Non so cosa abbia spinto il Papa a scrivere la lettera in occasione del 160° anniversario della morte del Santo Curato d’Ars, ma ha fatto proprio bene. Colpisce che il Santo Padre non parli del sacerdozio, ma del sacerdote, dell’uomo fatto di carne e ossa.

Così come Gesù non parlava dell’adulterio, ma all’adultera, non parlava della carità, ma del buon samaritano. Gesù raccontava, entrava in relazione con le persone, parlava loro e toccava le loro ferite. Forse perché le astrazioni non appartenevano al mondo della Bibbia e neanche alla cultura ebraica dove la narrazione era più importante. Come nell’Amoris Laetitia il Papa non parla a una famiglia astratta, ma alle famiglie di oggi, quelle del XXI secolo, così in questa lettera parla al sacerdote di oggi, quello di ogni giorno che vive in una determinata terra e situazione.

Come vescovo albanese, mi sarebbe piaciuto - non lo nascondo - che la lettera iniziasse magari da un altro tipo di dolore, quello del martirio, vissuto in Albania qualche decennio fa: sacerdoti e vescovi furono fucilati, imprigionati e obbligati ai lavori forzati dal regime. O dal dolore inflitto alle comunità cristiane dell’Africa e dell’America latina per l’uccisione di sacerdoti e suore, impegnati nell’annuncio della liberazione dalle catene della violenza e dello sfruttamento. O, ancora, dai preti e dai vescovi della Cina che hanno dato una grande testimonianza di fede e fedeltà.

Invece, la scelta è ricaduta sul dolore degli abusi sessuali. E non poteva essere altrimenti. Prima di ogni altra cosa, oggi si parla di quell’esperienza che provoca vergogna e fa abbassare la testa. Ebbene, è così! Non possiamo e non dobbiamo nasconderci per non ripetere gli errori del passato.

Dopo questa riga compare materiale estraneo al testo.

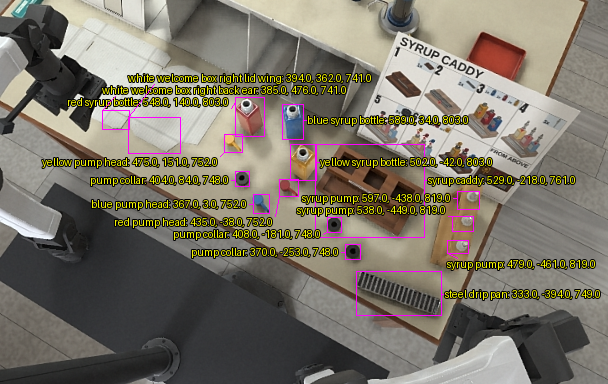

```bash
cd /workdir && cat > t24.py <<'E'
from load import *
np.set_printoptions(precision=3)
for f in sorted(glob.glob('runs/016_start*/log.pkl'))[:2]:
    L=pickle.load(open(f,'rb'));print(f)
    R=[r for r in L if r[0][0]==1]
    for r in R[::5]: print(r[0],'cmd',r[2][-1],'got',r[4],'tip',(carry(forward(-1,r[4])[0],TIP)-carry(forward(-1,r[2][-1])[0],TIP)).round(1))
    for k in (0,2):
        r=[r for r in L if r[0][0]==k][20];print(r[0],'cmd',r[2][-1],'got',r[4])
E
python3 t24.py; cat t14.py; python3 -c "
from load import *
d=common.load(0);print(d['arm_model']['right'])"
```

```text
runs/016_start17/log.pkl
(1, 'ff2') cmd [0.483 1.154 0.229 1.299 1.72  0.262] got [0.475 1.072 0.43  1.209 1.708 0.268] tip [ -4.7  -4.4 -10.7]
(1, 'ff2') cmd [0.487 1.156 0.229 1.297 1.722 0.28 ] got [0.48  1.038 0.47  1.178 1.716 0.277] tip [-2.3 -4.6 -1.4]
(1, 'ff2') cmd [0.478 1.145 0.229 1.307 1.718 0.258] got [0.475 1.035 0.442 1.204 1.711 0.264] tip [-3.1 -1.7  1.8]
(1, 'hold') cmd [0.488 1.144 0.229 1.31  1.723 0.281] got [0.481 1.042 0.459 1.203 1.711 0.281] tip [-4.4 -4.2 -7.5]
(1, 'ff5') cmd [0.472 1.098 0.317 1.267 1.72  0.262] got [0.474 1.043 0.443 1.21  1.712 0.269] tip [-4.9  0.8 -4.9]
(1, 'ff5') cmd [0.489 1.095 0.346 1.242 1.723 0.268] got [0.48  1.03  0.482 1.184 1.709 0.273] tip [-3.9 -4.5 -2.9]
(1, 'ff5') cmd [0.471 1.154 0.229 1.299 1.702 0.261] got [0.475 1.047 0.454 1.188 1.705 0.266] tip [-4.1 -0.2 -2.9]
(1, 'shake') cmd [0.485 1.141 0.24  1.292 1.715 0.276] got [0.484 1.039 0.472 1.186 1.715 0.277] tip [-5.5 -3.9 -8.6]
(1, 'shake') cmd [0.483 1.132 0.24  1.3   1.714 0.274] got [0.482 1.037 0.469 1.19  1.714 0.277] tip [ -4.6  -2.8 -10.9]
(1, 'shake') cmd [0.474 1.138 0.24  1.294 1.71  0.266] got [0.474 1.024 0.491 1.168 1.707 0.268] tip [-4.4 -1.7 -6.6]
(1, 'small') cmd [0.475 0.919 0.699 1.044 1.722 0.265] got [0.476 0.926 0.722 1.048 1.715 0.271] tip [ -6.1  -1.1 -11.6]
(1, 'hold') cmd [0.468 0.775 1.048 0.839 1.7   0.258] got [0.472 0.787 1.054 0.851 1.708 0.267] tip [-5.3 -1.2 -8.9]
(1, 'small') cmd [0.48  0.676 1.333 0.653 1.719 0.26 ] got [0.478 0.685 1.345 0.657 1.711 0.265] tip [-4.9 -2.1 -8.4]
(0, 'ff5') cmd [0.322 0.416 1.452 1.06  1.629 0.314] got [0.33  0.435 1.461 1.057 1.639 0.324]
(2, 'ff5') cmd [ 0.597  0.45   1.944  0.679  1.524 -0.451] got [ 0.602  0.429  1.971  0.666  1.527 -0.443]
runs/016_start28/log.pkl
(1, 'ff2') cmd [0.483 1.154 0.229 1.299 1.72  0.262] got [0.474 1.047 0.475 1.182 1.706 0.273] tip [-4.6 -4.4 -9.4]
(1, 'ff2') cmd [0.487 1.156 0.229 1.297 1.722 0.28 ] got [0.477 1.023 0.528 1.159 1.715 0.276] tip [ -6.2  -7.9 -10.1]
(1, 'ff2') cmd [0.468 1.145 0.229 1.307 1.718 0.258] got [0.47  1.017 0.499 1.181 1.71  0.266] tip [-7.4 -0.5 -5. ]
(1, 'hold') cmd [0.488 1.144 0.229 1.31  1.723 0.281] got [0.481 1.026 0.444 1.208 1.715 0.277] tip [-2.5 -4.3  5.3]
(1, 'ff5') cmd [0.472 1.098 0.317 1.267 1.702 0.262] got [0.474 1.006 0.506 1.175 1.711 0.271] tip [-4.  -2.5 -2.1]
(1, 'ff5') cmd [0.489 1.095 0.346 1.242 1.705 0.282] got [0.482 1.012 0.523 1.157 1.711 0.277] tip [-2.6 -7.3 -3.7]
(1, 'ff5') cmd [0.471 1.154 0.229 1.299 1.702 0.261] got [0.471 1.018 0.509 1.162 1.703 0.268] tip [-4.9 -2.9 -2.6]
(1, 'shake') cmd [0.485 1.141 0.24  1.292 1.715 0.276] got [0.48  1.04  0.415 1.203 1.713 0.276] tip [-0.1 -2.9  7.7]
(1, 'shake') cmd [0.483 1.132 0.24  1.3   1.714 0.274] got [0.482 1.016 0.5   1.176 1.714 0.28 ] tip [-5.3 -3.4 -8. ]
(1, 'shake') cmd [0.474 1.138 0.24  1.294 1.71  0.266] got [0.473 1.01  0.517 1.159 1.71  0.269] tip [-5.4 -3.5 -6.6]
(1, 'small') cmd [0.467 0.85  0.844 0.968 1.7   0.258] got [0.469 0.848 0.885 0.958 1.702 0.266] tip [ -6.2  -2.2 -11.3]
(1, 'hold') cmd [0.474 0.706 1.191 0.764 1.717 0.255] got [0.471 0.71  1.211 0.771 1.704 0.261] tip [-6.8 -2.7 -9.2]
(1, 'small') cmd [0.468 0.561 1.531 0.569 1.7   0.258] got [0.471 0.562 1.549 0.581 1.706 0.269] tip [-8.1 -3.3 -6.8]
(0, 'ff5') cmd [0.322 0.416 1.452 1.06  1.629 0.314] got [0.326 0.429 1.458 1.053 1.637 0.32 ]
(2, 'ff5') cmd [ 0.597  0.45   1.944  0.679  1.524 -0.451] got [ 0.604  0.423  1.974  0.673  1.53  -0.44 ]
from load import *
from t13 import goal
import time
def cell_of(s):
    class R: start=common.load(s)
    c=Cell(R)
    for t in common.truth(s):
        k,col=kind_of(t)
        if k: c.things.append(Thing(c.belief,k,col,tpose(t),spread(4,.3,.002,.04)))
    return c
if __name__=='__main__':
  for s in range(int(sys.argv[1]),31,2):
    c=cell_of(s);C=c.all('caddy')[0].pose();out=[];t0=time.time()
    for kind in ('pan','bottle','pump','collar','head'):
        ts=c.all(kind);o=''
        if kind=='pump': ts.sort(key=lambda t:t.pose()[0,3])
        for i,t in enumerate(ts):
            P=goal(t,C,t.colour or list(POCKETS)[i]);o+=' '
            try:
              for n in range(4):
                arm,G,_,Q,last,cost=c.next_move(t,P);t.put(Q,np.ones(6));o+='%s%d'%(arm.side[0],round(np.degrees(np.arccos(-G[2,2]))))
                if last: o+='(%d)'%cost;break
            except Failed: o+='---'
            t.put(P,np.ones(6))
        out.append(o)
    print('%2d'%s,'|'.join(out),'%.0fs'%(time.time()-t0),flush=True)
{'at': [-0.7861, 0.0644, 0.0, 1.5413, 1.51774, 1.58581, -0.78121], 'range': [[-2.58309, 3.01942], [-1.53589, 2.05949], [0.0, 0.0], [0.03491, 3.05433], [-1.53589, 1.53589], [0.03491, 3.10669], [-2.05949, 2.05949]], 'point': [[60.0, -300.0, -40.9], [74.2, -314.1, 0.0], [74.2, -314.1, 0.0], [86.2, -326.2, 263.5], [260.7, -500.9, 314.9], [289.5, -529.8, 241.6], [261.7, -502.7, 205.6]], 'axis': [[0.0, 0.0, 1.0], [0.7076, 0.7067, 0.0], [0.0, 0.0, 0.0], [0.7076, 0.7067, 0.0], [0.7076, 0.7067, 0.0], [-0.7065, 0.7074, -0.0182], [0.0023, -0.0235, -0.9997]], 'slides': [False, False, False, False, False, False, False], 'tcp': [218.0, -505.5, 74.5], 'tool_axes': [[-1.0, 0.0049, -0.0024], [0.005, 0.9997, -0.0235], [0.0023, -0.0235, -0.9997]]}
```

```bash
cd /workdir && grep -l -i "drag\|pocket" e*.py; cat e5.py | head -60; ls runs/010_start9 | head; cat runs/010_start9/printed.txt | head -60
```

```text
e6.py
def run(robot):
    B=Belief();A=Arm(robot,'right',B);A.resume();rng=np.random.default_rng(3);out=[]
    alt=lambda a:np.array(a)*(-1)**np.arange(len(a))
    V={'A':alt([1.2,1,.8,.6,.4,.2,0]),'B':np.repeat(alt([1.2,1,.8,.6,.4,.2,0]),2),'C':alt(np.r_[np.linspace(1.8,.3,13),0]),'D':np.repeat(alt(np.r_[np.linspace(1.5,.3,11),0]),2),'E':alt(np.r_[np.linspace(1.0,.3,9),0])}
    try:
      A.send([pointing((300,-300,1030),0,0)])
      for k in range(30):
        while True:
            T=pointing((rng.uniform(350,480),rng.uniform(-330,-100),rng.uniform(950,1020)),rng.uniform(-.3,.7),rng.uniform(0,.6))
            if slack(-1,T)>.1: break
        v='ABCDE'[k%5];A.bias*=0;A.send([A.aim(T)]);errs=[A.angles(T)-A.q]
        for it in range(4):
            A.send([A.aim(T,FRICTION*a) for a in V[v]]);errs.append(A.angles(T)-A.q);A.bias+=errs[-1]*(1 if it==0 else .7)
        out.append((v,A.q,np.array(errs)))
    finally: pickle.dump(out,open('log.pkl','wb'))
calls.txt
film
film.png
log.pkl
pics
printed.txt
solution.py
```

Il Papa, però, non si rassegna al dolore, ma spicca il volo. Parte dalla situazione, a volte faticosa, di molti sacerdoti, ma anche vescovi. Dai momenti di lavoro, di delusioni e di frustrazione, ricordandoci l’altezza della vocazione. È vero: oggi molti sacerdoti vivono situazioni di frustrazione e stanchezza un po’ per la loro vita, un po’ per una situazione generale della società e della Chiesa. Molti fanno fatica nel celibato, altri nell’assumere gli impegni ministeriali, altri vivono in situazioni ambigue di collusione con il potere e i soldi. Tutte situazioni che creano solitudine, dalla quale è difficile uscire se non c’è chi ti aiuta a venirne fuori. Ecco perché il Papa parla dell’accompagnamento spirituale come di un amico al quale aprire il cuore. Mi viene in mente uno dei miei padri spirituali che mi aiuta tuttora a vedere dentro di me, nella mia vita. Anche se, per diverse circostanze, non esercita più il ministero, mi dona sempre uno sguardo nuovo sulle cose e soprattutto sulle difficoltà.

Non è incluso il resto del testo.